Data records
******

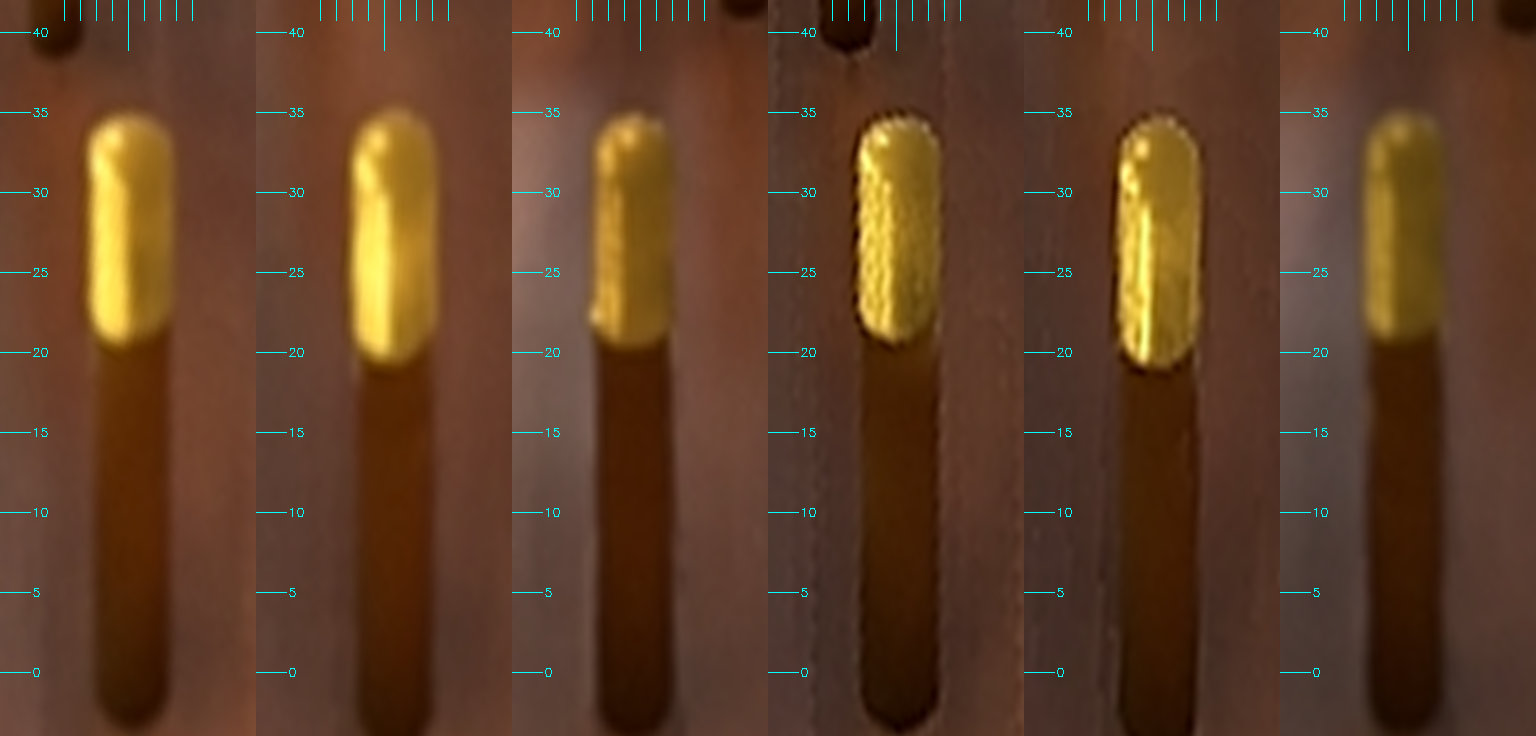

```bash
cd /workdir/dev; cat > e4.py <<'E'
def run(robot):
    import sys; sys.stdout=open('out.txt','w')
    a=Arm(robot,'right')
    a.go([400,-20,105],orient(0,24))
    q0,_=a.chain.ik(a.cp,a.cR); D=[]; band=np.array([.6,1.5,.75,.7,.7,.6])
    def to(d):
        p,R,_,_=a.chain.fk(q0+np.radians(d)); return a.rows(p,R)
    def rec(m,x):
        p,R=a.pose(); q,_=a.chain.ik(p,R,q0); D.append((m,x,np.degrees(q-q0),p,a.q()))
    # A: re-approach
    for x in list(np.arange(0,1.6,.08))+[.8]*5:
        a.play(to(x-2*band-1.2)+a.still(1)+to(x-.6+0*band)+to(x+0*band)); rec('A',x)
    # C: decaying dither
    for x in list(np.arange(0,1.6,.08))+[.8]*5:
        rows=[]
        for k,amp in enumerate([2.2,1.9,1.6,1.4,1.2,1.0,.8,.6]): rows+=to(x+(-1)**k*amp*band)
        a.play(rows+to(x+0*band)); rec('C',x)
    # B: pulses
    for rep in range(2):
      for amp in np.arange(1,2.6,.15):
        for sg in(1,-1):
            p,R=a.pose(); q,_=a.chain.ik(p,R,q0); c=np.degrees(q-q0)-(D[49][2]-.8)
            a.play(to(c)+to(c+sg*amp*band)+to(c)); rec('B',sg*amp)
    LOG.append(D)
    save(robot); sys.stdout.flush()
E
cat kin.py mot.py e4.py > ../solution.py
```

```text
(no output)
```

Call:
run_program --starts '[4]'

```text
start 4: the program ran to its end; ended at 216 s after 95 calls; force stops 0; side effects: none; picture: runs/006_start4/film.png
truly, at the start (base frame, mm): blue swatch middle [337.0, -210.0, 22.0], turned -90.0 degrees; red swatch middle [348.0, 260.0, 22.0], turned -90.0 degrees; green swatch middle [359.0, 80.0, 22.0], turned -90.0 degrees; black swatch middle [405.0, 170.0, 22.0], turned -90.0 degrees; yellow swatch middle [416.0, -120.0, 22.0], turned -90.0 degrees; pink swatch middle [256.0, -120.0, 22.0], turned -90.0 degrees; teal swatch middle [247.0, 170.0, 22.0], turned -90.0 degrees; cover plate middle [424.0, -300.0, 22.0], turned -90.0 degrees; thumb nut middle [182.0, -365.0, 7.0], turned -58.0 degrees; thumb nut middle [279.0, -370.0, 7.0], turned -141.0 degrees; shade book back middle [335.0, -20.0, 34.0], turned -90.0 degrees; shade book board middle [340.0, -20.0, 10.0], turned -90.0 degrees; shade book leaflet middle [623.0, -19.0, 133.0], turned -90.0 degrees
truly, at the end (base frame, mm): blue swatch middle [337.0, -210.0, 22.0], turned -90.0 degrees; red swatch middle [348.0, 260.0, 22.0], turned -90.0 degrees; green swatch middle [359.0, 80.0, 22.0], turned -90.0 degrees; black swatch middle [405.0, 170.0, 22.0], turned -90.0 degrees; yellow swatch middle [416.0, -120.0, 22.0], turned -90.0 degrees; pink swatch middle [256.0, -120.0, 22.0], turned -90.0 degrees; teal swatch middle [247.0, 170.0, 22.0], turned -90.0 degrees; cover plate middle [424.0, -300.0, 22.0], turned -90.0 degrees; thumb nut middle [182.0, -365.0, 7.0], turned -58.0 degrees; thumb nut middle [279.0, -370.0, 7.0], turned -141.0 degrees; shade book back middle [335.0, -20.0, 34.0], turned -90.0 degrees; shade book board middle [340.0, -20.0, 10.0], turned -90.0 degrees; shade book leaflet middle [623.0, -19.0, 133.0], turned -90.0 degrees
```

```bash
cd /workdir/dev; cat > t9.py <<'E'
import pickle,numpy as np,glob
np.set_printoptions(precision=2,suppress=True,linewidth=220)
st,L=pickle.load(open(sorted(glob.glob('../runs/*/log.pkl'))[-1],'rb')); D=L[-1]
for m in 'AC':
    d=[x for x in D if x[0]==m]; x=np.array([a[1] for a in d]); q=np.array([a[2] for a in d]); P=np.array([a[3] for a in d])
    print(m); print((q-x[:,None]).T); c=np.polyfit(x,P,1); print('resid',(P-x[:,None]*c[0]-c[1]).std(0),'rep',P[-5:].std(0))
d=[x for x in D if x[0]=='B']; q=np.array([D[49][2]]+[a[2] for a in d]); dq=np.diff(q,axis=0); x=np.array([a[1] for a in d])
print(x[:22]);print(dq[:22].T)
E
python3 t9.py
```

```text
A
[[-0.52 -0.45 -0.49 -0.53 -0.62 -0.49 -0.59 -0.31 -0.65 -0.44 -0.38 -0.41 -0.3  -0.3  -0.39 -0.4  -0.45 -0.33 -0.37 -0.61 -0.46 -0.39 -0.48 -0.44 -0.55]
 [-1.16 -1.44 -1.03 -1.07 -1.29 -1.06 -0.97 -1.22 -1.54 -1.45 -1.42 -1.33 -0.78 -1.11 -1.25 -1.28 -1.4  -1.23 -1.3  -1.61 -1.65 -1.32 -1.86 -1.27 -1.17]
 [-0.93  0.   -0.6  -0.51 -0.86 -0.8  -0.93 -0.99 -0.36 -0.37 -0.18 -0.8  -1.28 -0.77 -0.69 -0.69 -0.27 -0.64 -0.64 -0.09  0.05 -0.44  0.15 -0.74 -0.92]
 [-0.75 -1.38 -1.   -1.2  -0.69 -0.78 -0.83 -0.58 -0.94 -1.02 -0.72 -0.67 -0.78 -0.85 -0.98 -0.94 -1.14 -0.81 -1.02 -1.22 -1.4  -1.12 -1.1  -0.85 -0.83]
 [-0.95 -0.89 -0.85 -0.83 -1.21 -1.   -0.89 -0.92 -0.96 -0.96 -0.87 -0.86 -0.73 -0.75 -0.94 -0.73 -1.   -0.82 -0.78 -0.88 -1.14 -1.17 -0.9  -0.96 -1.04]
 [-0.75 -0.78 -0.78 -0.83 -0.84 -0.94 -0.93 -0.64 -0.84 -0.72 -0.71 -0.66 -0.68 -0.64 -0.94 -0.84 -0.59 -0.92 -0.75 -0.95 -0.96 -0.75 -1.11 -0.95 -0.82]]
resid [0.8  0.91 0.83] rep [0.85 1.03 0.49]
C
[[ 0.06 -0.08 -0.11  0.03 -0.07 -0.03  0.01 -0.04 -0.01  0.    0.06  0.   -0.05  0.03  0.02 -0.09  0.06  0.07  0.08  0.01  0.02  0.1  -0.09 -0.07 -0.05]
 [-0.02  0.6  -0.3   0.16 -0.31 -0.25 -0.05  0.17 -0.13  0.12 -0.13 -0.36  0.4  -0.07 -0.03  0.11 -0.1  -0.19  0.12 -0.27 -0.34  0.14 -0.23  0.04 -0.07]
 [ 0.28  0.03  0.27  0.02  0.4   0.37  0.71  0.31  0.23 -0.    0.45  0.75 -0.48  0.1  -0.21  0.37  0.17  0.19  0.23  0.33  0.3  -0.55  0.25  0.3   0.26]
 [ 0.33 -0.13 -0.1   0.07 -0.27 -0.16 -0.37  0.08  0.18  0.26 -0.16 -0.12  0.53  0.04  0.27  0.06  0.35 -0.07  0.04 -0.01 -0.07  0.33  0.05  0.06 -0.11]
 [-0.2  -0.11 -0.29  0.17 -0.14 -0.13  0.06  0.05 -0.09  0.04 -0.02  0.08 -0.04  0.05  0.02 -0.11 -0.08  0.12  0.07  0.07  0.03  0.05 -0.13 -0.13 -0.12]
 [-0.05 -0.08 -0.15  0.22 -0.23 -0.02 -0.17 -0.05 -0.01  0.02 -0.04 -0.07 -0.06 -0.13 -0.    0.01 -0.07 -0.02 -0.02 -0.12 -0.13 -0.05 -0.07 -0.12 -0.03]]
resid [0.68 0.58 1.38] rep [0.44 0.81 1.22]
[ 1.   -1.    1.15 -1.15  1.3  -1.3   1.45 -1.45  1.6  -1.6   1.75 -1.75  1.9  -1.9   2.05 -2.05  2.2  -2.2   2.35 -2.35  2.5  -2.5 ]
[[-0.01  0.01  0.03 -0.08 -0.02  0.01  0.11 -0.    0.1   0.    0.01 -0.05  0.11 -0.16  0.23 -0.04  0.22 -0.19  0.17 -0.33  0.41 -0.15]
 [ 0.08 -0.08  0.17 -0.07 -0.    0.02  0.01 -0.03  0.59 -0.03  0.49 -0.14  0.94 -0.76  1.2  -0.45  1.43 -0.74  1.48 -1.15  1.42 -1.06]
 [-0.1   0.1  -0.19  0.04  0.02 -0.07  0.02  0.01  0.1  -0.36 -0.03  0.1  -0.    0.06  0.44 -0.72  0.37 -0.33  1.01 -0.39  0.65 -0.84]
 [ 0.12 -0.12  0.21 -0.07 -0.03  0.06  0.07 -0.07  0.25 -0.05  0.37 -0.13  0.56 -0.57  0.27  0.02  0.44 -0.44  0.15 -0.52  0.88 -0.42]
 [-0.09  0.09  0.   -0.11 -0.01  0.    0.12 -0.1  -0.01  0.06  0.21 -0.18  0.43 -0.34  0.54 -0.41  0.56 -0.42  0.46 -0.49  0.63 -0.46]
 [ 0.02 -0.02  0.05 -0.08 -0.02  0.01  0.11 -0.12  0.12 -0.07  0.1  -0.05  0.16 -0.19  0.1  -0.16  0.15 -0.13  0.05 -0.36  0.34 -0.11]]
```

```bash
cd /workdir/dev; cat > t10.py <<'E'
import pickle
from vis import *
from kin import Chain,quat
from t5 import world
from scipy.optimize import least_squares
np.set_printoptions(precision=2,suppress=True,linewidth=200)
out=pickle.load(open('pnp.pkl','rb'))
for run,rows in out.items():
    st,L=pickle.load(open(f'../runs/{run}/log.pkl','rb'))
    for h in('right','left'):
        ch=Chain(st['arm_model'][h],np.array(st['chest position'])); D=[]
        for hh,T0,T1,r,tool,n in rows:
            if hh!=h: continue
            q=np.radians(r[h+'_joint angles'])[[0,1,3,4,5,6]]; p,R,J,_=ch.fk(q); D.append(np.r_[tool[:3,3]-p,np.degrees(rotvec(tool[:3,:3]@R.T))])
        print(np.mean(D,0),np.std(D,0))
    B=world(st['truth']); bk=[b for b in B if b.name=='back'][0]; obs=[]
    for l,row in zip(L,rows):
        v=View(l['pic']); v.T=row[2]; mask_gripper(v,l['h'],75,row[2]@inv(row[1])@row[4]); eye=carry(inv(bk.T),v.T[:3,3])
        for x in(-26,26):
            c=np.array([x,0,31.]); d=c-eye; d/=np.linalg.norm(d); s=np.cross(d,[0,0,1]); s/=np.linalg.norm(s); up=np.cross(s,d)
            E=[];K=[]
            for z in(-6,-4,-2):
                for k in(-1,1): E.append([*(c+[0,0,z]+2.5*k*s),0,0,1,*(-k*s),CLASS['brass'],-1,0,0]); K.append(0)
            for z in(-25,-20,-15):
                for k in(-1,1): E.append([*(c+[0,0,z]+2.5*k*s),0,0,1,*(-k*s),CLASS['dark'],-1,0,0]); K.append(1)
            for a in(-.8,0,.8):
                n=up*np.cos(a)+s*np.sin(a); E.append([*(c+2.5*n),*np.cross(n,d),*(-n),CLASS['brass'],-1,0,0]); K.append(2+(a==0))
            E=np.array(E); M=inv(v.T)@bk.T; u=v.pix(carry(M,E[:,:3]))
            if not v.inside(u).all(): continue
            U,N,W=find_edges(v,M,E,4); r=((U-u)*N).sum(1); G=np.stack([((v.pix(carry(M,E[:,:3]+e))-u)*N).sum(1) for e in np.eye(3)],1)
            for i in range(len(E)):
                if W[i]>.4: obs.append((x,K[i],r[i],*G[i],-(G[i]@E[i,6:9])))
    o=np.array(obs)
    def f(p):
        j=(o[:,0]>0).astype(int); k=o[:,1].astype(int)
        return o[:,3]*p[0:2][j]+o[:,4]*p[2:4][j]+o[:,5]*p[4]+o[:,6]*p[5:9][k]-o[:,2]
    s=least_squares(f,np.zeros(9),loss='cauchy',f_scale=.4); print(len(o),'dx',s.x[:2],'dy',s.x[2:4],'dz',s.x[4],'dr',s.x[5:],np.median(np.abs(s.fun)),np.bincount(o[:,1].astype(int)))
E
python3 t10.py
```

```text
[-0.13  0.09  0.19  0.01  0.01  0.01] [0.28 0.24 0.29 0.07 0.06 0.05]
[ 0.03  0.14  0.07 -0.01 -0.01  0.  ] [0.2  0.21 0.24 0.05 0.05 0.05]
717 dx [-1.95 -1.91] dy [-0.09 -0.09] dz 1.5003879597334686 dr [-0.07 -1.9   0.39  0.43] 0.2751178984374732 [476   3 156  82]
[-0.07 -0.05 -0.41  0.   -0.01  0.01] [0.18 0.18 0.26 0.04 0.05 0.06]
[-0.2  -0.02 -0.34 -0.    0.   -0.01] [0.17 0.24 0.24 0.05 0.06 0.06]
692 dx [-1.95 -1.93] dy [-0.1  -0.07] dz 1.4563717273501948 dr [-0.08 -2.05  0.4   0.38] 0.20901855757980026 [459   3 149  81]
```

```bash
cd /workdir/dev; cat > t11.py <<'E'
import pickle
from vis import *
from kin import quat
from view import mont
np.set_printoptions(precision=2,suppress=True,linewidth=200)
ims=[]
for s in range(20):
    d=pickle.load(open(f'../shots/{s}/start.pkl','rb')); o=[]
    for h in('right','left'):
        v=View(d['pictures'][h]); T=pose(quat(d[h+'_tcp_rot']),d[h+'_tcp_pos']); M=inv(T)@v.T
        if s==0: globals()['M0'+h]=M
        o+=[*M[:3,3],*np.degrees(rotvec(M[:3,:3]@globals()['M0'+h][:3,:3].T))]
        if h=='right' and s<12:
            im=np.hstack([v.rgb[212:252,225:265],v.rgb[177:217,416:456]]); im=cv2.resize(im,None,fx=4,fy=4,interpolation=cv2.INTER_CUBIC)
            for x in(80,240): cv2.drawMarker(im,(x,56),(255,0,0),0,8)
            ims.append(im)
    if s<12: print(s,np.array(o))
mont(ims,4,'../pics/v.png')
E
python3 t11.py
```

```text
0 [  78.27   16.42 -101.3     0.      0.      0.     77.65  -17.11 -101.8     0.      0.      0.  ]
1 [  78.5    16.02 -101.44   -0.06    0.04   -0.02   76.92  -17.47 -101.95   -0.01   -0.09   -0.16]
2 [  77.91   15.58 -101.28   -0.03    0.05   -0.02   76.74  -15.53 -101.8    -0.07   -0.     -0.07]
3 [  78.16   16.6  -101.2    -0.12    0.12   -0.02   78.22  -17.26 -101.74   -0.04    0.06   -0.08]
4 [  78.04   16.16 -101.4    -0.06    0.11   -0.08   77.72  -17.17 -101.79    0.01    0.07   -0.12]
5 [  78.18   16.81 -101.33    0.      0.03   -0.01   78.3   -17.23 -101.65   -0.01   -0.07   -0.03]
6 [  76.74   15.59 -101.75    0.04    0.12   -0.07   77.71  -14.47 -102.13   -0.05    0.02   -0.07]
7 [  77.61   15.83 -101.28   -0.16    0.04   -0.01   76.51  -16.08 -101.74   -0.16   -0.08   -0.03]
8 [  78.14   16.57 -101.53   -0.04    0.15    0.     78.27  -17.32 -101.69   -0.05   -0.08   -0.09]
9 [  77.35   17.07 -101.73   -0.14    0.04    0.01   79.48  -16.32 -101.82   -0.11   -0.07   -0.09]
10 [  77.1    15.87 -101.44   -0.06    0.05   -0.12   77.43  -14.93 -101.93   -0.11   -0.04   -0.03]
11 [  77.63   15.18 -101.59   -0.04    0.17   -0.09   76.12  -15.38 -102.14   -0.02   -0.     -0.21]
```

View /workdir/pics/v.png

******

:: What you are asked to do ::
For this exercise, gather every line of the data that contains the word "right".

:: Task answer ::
    a=Arm(robot,'right')
    for h in('right','left'):
    for h in('right','left'):
        if h=='right' and s<12:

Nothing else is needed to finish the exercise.